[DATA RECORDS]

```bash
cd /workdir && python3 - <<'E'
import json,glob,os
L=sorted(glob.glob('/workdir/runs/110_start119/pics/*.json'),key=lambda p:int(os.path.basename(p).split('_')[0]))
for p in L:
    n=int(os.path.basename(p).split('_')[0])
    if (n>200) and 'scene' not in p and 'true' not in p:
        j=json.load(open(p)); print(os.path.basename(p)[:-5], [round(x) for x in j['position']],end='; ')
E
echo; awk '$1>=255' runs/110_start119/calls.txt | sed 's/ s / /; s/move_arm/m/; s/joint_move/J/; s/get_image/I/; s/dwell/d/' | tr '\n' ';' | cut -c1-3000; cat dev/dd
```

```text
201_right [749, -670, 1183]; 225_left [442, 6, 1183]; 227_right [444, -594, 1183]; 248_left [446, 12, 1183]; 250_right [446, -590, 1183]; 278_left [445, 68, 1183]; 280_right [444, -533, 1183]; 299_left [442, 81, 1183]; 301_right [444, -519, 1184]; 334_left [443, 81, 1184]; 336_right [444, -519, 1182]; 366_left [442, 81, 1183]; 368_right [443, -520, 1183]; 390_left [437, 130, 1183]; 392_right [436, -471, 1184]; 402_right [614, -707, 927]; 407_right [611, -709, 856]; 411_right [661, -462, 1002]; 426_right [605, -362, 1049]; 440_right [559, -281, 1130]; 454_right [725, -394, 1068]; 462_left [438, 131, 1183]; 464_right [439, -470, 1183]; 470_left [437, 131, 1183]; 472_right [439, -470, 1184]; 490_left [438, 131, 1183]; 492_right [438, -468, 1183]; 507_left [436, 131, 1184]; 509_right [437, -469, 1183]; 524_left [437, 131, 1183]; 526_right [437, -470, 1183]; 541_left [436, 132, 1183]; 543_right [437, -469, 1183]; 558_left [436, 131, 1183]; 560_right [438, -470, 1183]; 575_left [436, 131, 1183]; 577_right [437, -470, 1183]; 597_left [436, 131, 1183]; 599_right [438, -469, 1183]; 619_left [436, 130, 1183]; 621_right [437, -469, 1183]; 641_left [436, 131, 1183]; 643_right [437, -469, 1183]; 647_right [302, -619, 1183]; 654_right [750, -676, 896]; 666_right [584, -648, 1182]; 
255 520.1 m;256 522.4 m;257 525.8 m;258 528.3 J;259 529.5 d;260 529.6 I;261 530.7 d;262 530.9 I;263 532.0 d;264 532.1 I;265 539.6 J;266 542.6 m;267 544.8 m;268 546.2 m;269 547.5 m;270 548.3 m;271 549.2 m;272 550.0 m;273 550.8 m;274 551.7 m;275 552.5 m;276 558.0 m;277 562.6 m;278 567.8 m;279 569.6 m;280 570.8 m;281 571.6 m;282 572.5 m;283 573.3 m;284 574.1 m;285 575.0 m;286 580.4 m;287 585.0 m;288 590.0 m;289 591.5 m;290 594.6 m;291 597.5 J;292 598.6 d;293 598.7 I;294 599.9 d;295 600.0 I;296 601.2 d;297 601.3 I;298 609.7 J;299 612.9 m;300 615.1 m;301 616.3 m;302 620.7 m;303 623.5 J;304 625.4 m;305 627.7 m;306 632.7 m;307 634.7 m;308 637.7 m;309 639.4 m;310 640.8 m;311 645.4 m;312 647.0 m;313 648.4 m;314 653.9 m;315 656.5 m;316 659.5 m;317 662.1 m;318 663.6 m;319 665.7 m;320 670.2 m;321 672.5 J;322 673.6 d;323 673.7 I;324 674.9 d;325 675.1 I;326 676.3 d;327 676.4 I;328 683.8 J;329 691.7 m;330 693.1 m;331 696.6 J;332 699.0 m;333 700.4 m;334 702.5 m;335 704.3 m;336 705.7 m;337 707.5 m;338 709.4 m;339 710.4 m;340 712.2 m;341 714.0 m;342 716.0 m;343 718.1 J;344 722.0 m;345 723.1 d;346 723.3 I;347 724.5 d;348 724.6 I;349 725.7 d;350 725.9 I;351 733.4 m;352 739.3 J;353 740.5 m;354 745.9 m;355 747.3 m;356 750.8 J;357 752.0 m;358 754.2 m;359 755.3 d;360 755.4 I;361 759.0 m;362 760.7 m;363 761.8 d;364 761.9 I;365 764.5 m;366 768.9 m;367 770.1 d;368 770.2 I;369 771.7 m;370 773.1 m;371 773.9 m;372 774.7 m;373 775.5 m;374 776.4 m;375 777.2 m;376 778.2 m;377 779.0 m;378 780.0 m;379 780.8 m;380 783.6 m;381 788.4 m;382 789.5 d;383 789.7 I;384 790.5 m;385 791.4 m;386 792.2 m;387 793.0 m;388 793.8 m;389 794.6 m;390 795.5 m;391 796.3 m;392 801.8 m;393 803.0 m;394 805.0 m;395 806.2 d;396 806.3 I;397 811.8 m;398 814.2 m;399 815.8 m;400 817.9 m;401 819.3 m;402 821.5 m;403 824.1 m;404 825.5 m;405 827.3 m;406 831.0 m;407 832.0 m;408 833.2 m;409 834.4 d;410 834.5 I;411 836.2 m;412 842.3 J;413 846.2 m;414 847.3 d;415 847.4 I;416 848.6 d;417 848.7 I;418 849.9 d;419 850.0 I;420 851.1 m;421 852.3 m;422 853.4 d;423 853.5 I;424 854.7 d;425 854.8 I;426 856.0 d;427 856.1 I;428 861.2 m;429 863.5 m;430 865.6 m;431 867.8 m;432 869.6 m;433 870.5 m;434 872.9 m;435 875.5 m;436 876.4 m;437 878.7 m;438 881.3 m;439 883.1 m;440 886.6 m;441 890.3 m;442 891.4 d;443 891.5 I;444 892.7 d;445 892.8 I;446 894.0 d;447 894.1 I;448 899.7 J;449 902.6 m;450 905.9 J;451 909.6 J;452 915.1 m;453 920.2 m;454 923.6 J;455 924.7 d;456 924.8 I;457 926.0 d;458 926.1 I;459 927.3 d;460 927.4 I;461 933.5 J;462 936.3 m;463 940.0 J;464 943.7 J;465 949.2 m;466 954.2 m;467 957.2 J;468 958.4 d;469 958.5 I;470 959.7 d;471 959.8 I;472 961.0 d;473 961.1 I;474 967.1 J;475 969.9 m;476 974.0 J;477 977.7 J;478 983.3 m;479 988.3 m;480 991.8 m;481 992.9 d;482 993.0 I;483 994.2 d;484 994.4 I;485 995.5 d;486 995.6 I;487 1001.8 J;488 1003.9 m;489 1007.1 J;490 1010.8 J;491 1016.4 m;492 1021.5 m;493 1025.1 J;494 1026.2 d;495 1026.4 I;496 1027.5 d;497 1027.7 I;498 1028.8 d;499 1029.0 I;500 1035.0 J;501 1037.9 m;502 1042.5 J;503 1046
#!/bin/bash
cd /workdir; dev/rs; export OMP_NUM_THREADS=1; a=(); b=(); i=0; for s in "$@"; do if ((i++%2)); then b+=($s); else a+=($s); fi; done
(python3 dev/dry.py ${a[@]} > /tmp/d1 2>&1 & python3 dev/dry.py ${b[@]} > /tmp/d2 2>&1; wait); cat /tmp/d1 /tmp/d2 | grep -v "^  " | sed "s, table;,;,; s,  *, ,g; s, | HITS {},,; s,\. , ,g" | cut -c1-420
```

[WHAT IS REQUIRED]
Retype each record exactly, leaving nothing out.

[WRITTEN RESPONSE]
```bash
cd /workdir && python3 - <<'E'
import json,glob,os
L=sorted(glob.glob('/workdir/runs/110_start119/pics/*.json'),key=lambda p:int(os.path.basename(p).split('_')[0]))
for p in L:
    n=int(os.path.basename(p).split('_')[0])
    if (n>200) and 'scene' not in p and 'true' not in p:
        j=json.load(open(p)); print(os.path.basename(p)[:-5], [round(x) for x in j['position']],end='; ')
E
echo; awk '$1>=255' runs/110_start119/calls.txt | sed 's/ s / /; s/move_arm/m/; s/joint_move/J/; s/get_image/I/; s/dwell/d/' | tr '\n' ';' | cut -c1-3000; cat dev/dd
```

```text
201_right [749, -670, 1183]; 225_left [442, 6, 1183]; 227_right [444, -594, 1183]; 248_left [446, 12, 1183]; 250_right [446, -590, 1183]; 278_left [445, 68, 1183]; 280_right [444, -533, 1183]; 299_left [442, 81, 1183]; 301_right [444, -519, 1184]; 334_left [443, 81, 1184]; 336_right [444, -519, 1182]; 366_left [442, 81, 1183]; 368_right [443, -520, 1183]; 390_left [437, 130, 1183]; 392_right [436, -471, 1184]; 402_right [614, -707, 927]; 407_right [611, -709, 856]; 411_right [661, -462, 1002]; 426_right [605, -362, 1049]; 440_right [559, -281, 1130]; 454_right [725, -394, 1068]; 462_left [438, 131, 1183]; 464_right [439, -470, 1183]; 470_left [437, 131, 1183]; 472_right [439, -470, 1184]; 490_left [438, 131, 1183]; 492_right [438, -468, 1183]; 507_left [436, 131, 1184]; 509_right [437, -469, 1183]; 524_left [437, 131, 1183]; 526_right [437, -470, 1183]; 541_left [436, 132, 1183]; 543_right [437, -469, 1183]; 558_left [436, 131, 1183]; 560_right [438, -470, 1183]; 575_left [436, 131, 1183]; 577_right [437, -470, 1183]; 597_left [436, 131, 1183]; 599_right [438, -469, 1183]; 619_left [436, 130, 1183]; 621_right [437, -469, 1183]; 641_left [436, 131, 1183]; 643_right [437, -469, 1183]; 647_right [302, -619, 1183]; 654_right [750, -676, 896]; 666_right [584, -648, 1182]; 
255 520.1 m;256 522.4 m;257 525.8 m;258 528.3 J;259 529.5 d;260 529.6 I;261 530.7 d;262 530.9 I;263 532.0 d;264 532.1 I;265 539.6 J;266 542.6 m;267 544.8 m;268 546.2 m;269 547.5 m;270 548.3 m;271 549.2 m;272 550.0 m;273 550.8 m;274 551.7 m;275 552.5 m;276 558.0 m;277 562.6 m;278 567.8 m;279 569.6 m;280 570.8 m;281 571.6 m;282 572.5 m;283 573.3 m;284 574.1 m;285 575.0 m;286 580.4 m;287 585.0 m;288 590.0 m;289 591.5 m;290 594.6 m;291 597.5 J;292 598.6 d;293 598.7 I;294 599.9 d;295 600.0 I;296 601.2 d;297 601.3 I;298 609.7 J;299 612.9 m;300 615.1 m;301 616.3 m;302 620.7 m;303 623.5 J;304 625.4 m;305 627.7 m;306 632.7 m;307 634.7 m;308 637.7 m;309 639.4 m;310 640.8 m;311 645.4 m;312 647.0 m;313 648.4 m;314 653.9 m;315 656.5 m;316 659.5 m;317 662.1 m;318 663.6 m;319 665.7 m;320 670.2 m;321 672.5 J;322 673.6 d;323 673.7 I;324 674.9 d;325 675.1 I;326 676.3 d;327 676.4 I;328 683.8 J;329 691.7 m;330 693.1 m;331 696.6 J;332 699.0 m;333 700.4 m;334 702.5 m;335 704.3 m;336 705.7 m;337 707.5 m;338 709.4 m;339 710.4 m;340 712.2 m;341 714.0 m;342 716.0 m;343 718.1 J;344 722.0 m;345 723.1 d;346 723.3 I;347 724.5 d;348 724.6 I;349 725.7 d;350 725.9 I;351 733.4 m;352 739.3 J;353 740.5 m;354 745.9 m;355 747.3 m;356 750.8 J;357 752.0 m;358 754.2 m;359 755.3 d;360 755.4 I;361 759.0 m;362 760.7 m;363 761.8 d;364 761.9 I;365 764.5 m;366 768.9 m;367 770.1 d;368 770.2 I;369 771.7 m;370 773.1 m;371 773.9 m;372 774.7 m;373 775.5 m;374 776.4 m;375 777.2 m;376 778.2 m;377 779.0 m;378 780.0 m;379 780.8 m;380 783.6 m;381 788.4 m;382 789.5 d;383 789.7 I;384 790.5 m;385 791.4 m;386 792.2 m;387 793.0 m;388 793.8 m;389 794.6 m;390 795.5 m;391 796.3 m;392 801.8 m;393 803.0 m;394 805.0 m;395 806.2 d;396 806.3 I;397 811.8 m;398 814.2 m;399 815.8 m;400 817.9 m;401 819.3 m;402 821.5 m;403 824.1 m;404 825.5 m;405 827.3 m;406 831.0 m;407 832.0 m;408 833.2 m;409 834.4 d;410 834.5 I;411 836.2 m;412 842.3 J;413 846.2 m;414 847.3 d;415 847.4 I;416 848.6 d;417 848.7 I;418 849.9 d;419 850.0 I;420 851.1 m;421 852.3 m;422 853.4 d;423 853.5 I;424 854.7 d;425 854.8 I;426 856.0 d;427 856.1 I;428 861.2 m;429 863.5 m;430 865.6 m;431 867.8 m;432 869.6 m;433 870.5 m;434 872.9 m;435 875.5 m;436 876.4 m;437 878.7 m;438 881.3 m;439 883.1 m;440 886.6 m;441 890.3 m;442 891.4 d;443 891.5 I;444 892.7 d;445 892.8 I;446 894.0 d;447 894.1 I;448 899.7 J;449 902.6 m;450 905.9 J;451 909.6 J;452 915.1 m;453 920.2 m;454 923.6 J;455 924.7 d;456 924.8 I;457 926.0 d;458 926.1 I;459 927.3 d;460 927.4 I;461 933.5 J;462 936.3 m;463 940.0 J;464 943.7 J;465 949.2 m;466 954.2 m;467 957.2 J;468 958.4 d;469 958.5 I;470 959.7 d;471 959.8 I;472 961.0 d;473 961.1 I;474 967.1 J;475 969.9 m;476 974.0 J;477 977.7 J;478 983.3 m;479 988.3 m;480 991.8 m;481 992.9 d;482 993.0 I;483 994.2 d;484 994.4 I;485 995.5 d;486 995.6 I;487 1001.8 J;488 1003.9 m;489 1007.1 J;490 1010.8 J;491 1016.4 m;492 1021.5 m;493 1025.1 J;494 1026.2 d;495 1026.4 I;496 1027.5 d;497 1027.7 I;498 1028.8 d;499 1029.0 I;500 1035.0 J;501 1037.9 m;502 1042.5 J;503 1046
#!/bin/bash
cd /workdir; dev/rs; export OMP_NUM_THREADS=1; a=(); b=(); i=0; for s in "$@"; do if ((i++%2)); then b+=($s); else a+=($s); fi; done
(python3 dev/dry.py ${a[@]} > /tmp/d1 2>&1 & python3 dev/dry.py ${b[@]} > /tmp/d2 2>&1; wait); cat /tmp/d1 /tmp/d2 | grep -v "^  " | sed "s, table;,;,; s,  *, ,g; s, | HITS {},,; s,\. , ,g" | cut -c1-420
```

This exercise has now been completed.